XIII. Retrouver la capacité d’être atteint
Résister commence peut-être par retrouver la capacité d’être atteint.
Non pas être continuellement submergé par la culpabilité ou la peur, mais consentir à ce que le vivant compte psychiquement.
Accepter qu’un arbre abattu, un animal brûlé, une rivière polluée ou un paysage détruit ne soient pas des événements totalement extérieurs à nous.
La sensibilité n’est pas une faiblesse.
Elle est ce qui permet de discerner la valeur avant qu’elle ne soit convertie en prix.
Ce que nous ne sentons plus, nous ne le protégeons plus.
Mais protéger suppose aussi d’agir.
Il ne suffit pas d’aimer abstraitement la forêt. Il faut débroussailler, surveiller, cultiver, entretenir, rouvrir des passages, préserver l’eau, soutenir les bergers, transmettre les connaissances et créer des solidarités territoriales.
Prendre soin du vivant n’est pas le contempler de loin.
C’est accepter d’en devenir responsable.
XIV. La poésie comme acte de résistance
Bobin associe la faim, la soif et la poésie.
Il ne place pas la poésie après les besoins essentiels, comme un luxe accordé à ceux qui seraient déjà rassasiés. Il la situe au même niveau de nécessité.
Car la poésie restaure ce que le langage utilitaire détruit.
Elle rend un nom à ce qui était devenu une catégorie.
Elle redonne une présence à ce qui était réduit à une donnée.
Elle permet qu’un cheval ne soit plus seulement un animal évacué d’une zone d’incendie, mais un corps vivant, affolé, cherchant une issue dans un monde devenu irrespirable.
La poésie ne nie pas la catastrophe.
Elle empêche qu’elle devienne banale.
Écrire, lire, regarder, écouter et contempler ne sont pas des retraits hors du monde lorsqu’ils nous rendent plus disponibles à ce qui existe.
Ils peuvent être des gestes de réanimation psychique.
La beauté ne nous détourne pas nécessairement du réel.
Elle peut nous rendre la force de ne pas l’abandonner.
XV. Les gestes gratuits contre le règne de l’utilité
Le geste gratuit dont parle Bobin est un geste qui ne cherche pas immédiatement son rendement.
Planter un arbre dont nous ne connaîtrons pas l’ombre.
Déposer de l’eau pour un animal.
Protéger un espace sans en tirer profit.
Regarder un insecte sans l’écraser.
Marcher sans produire.
S’arrêter devant un paysage sans immédiatement le photographier.

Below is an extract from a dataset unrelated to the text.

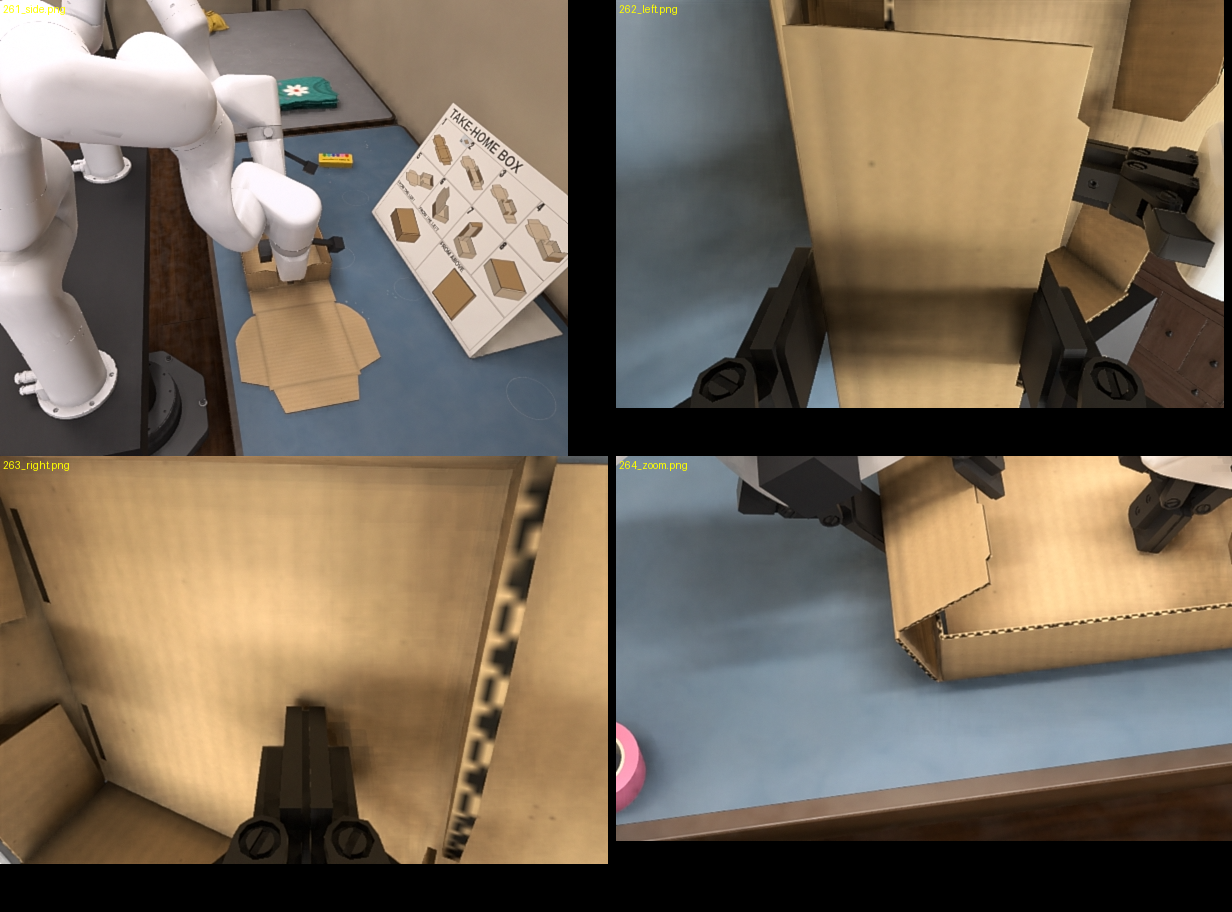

Écouter un enfant parler de la peur qu’il éprouve pour les animaux ou pour la planète sans réduire cette peur à une fragilité personnelle.
Participer à l’entretien d’une terre qui ne nous appartient pas.
Ces gestes restaurent une relation au monde qui n’est pas fondée sur l’appropriation.
Ils rappellent que toute présence n’a pas à justifier son existence par son utilité pour l’être humain.
Le vivant n’a pas à mériter de vivre.
XVI. Ne pas détourner les yeux
Les chevaux fuient devant la forêt en flammes.
Nous pourrions considérer cette image comme une scène de plus dans l’immense archive des catastrophes.
Nous pouvons aussi décider de ne pas détourner immédiatement les yeux.
Derrière eux brûle plus qu’un paysage.
Brûle une certaine manière d’habiter la terre.
Brûle l’illusion que le vivant pourrait indéfiniment absorber nos excès.
Brûle notre croyance en un monde toujours disponible, toujours réparable, toujours recommençable.
Mais dans la course des chevaux demeure aussi une force. Ils cherchent une issue. Ils portent dans leur fuite l’obstination du vivant à continuer.
Peut-être nous appartient-il encore de courir non pas devant eux, comme les maîtres du monde, ni derrière eux, trop t**d, mais à leurs côtés.
Assez proches pour entendre leur peur.
Assez sensibles pour reconnaître leur droit à l’existence.
Assez responsables pour entretenir les territoires dont nous dépendons.
Assez inventifs pour créer des formes d’habitation qui ne soient ni l’abandon de la terre ni sa conquête.
Résister, aujourd’hui, c’est peut-être cela.
Rendre au vivant sa présence.
Rendre à la forêt ses gardiens.
Rendre aux habitants une responsabilité.
Rendre à notre regard sa lenteur.
Rendre à notre âme la capacité d’être bouleversée.
Et protéger ce qui brûle avant qu’il ne soit plus possible que d’en écrire le deuil.